Yang Jianyong, Zhang Ling, Yu Shenping, Chen Wei, Huang Wenquan, Feng Gansheng, Liang Huimin
Department of Radiology, First Affiliated Hospital of Sun Yat-Sen University of Medical Sciences, Guangzhou 510080, China.
Chin Med J (Engl). 2003 Jan;116(1):121-4.
To assess a new intervention for reestablishing the second hepatic hilum by means of puncturing and stenting the liver tissue between the intrahepatic vena cava and a hepatic vein for the treatment of Budd-Chiari syndrome (BCS).
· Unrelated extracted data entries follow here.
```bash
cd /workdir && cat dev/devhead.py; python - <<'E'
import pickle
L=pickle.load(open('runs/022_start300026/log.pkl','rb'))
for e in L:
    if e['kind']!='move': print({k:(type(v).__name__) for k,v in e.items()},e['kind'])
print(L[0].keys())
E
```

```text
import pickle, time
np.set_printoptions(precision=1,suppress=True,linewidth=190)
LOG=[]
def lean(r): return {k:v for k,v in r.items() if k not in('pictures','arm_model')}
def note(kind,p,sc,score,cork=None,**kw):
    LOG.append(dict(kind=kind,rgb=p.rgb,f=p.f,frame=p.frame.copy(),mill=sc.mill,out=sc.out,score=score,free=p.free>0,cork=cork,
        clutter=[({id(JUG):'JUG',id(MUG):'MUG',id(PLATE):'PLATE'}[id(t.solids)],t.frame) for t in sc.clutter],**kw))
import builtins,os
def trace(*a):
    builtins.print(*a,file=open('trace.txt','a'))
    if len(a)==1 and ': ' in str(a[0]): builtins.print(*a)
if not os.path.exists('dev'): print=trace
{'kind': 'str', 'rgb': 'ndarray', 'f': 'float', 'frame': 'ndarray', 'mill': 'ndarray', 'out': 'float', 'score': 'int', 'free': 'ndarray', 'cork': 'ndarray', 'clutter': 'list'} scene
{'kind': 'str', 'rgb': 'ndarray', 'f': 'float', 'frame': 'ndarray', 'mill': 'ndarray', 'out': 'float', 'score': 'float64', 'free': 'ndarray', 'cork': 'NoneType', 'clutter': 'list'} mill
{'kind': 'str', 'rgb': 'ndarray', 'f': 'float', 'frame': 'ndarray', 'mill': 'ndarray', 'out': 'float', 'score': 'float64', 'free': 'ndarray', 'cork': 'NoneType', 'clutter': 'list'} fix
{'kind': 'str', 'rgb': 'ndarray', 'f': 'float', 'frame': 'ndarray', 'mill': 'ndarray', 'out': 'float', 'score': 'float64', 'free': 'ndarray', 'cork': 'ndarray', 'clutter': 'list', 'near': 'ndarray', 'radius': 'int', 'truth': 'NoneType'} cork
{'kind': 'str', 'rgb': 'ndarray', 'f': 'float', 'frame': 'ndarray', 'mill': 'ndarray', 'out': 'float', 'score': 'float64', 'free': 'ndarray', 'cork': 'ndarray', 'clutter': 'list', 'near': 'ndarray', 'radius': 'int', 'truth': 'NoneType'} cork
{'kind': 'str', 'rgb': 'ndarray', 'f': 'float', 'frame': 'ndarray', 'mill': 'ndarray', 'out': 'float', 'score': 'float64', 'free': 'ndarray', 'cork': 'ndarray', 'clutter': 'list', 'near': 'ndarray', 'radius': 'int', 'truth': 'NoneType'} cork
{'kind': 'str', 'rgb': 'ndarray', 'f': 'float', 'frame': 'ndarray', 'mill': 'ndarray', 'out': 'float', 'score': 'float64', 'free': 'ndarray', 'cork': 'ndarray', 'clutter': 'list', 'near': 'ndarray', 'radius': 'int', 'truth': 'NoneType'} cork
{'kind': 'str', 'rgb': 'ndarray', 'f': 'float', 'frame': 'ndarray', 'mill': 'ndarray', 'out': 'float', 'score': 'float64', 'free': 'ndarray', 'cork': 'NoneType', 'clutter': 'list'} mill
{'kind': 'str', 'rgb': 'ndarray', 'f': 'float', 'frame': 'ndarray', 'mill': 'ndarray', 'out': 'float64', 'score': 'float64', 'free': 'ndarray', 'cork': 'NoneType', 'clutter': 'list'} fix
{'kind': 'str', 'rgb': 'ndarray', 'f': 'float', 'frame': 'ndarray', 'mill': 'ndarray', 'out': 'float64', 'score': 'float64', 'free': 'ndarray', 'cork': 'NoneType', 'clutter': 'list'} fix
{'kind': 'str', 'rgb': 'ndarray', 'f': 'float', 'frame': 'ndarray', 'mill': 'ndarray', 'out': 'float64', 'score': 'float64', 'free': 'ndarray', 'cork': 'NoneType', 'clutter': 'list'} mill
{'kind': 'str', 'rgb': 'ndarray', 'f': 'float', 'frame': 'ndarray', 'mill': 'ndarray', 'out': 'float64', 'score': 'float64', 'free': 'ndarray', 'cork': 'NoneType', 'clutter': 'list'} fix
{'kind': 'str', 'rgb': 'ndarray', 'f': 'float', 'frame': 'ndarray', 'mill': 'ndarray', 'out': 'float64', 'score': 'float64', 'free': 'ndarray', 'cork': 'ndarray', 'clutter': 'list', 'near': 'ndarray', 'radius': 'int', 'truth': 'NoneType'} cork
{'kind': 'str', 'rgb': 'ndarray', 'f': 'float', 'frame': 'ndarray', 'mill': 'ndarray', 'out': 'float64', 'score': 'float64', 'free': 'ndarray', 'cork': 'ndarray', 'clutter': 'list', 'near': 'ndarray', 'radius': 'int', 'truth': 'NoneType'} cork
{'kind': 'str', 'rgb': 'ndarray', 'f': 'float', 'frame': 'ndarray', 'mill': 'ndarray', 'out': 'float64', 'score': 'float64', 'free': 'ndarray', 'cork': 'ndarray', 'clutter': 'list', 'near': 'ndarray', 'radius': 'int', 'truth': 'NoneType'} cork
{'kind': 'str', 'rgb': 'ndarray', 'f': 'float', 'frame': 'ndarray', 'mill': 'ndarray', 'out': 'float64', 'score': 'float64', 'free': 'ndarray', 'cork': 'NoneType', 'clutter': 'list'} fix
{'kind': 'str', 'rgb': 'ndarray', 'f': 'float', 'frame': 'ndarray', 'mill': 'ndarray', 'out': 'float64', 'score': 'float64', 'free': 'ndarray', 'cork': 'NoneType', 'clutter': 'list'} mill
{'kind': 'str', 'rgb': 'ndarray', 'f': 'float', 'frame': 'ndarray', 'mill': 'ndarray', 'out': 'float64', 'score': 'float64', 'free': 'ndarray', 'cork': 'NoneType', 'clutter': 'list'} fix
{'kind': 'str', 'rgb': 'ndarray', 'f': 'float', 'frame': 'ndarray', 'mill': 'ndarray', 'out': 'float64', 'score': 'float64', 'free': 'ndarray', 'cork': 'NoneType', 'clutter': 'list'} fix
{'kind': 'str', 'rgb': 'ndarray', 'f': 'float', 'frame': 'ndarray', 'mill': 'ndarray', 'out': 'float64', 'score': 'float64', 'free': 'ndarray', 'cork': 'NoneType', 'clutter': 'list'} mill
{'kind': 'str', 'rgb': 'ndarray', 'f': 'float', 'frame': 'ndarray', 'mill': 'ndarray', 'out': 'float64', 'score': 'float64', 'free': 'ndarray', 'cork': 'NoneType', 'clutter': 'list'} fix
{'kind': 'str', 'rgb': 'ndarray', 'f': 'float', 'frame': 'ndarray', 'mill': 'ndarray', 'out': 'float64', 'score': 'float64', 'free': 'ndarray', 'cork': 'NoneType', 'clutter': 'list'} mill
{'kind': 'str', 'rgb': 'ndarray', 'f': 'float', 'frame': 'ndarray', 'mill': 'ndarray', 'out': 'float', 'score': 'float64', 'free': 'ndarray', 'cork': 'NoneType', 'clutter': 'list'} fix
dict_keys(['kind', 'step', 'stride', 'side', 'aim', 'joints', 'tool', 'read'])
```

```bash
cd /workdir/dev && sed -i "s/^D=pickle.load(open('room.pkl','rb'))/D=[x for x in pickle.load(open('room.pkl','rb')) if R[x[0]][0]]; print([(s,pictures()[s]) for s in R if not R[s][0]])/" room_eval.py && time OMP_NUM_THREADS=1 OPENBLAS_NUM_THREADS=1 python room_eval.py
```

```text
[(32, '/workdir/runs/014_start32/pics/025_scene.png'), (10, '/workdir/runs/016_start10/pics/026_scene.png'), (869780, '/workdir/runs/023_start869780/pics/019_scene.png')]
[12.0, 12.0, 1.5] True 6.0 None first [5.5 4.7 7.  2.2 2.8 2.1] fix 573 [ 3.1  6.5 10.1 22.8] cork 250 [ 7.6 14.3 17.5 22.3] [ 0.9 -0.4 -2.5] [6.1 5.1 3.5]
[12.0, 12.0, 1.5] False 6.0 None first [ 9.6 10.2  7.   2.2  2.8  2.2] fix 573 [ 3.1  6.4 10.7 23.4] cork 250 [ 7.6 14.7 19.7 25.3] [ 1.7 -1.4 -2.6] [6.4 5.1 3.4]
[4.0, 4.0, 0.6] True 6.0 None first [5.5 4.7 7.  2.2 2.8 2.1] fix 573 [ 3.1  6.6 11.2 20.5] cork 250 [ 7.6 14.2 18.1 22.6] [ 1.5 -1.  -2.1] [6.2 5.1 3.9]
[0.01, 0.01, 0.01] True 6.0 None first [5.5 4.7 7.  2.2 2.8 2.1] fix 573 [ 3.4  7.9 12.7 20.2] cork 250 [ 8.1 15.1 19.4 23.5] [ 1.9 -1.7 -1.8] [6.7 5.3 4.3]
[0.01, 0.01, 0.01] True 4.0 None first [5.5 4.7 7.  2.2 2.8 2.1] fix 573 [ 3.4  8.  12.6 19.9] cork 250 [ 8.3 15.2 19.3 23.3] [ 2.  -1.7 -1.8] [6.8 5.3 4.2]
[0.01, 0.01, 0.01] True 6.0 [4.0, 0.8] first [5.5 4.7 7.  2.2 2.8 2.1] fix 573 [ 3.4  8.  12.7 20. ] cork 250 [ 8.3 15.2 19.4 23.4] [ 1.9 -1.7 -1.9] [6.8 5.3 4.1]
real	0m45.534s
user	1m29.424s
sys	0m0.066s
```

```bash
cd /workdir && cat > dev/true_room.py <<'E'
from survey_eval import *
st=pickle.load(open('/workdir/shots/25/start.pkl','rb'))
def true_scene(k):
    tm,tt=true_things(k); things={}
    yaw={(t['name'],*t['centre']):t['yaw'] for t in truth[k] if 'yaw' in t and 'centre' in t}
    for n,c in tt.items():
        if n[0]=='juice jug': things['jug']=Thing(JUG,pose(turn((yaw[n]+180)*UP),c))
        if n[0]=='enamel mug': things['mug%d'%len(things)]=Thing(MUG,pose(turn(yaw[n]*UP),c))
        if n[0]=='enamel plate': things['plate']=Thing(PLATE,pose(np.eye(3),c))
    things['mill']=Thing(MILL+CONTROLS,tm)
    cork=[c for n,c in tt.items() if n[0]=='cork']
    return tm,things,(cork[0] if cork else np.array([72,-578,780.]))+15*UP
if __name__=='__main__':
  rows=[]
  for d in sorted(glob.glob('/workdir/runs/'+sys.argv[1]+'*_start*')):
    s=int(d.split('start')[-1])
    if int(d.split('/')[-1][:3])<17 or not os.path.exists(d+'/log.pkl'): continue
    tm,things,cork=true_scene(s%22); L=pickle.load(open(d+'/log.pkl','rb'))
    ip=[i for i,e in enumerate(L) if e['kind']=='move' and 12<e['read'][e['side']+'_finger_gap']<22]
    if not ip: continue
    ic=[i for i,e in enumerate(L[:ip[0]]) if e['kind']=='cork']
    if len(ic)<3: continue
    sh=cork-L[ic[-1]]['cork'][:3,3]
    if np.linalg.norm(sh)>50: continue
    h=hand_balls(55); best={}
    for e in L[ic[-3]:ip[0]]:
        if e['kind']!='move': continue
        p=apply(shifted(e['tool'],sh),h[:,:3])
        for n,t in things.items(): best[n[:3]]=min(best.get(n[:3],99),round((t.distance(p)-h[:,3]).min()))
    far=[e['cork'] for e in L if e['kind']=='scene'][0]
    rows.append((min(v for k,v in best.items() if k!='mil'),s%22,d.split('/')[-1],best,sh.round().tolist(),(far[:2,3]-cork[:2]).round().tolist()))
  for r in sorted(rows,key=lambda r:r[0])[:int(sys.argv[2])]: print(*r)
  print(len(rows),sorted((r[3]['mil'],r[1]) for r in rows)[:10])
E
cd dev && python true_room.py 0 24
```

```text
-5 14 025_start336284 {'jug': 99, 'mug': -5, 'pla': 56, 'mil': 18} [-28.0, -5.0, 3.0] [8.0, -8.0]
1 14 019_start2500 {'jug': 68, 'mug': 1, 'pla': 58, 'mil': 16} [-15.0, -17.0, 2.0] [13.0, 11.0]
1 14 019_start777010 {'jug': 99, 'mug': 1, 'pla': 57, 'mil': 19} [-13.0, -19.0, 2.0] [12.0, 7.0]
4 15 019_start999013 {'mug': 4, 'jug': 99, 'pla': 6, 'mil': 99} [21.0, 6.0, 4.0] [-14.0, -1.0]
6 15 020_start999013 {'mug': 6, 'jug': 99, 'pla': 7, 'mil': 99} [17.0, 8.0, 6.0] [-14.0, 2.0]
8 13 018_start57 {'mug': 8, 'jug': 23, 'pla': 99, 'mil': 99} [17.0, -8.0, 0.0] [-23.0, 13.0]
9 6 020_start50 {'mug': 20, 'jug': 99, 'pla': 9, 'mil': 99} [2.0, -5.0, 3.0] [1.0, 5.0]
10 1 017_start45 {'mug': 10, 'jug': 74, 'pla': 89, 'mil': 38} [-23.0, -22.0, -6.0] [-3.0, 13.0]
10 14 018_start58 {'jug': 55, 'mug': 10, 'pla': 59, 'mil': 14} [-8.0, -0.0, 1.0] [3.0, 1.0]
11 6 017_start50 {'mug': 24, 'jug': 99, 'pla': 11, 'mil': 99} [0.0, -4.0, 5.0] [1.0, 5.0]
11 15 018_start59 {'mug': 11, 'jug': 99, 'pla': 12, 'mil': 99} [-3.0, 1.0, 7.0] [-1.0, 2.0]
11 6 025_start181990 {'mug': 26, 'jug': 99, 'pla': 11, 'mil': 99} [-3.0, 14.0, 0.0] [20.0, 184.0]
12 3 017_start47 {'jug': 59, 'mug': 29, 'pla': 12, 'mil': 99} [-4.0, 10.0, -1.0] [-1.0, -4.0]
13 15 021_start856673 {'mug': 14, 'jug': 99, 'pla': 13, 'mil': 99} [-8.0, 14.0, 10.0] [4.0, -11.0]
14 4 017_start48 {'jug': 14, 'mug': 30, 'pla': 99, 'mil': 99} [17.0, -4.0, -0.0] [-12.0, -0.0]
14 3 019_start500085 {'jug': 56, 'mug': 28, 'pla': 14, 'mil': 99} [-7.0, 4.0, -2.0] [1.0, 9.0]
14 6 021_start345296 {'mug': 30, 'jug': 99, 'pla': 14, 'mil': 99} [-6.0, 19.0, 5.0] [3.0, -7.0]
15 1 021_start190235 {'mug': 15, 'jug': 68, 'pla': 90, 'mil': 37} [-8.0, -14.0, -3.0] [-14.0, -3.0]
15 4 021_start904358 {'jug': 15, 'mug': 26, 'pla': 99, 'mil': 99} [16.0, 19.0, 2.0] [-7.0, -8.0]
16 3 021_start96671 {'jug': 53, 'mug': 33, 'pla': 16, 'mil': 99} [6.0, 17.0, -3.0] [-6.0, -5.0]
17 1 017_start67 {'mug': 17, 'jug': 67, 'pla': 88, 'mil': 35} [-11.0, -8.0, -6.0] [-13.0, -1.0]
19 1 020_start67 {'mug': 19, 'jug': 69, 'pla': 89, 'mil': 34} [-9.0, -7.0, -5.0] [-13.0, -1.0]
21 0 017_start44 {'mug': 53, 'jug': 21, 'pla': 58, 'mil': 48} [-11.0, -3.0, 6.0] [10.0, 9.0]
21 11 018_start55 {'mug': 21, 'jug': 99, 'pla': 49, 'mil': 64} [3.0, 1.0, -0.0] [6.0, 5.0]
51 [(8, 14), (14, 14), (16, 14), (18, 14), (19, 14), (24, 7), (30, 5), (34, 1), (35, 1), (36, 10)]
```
Two patients with BCS, in which no second hepatic hilum structure was found in transhepatic venography, underwent an interventional procedure of canalizing and stenting the parenchyma tract between the intrahepatic vena cava and a hepatic vein. The procedures were performed in the percutaneous transhepatic and right jugular vein, respectively. A metallic stent with a 10 mm diameter was implanted to maintain tract patency.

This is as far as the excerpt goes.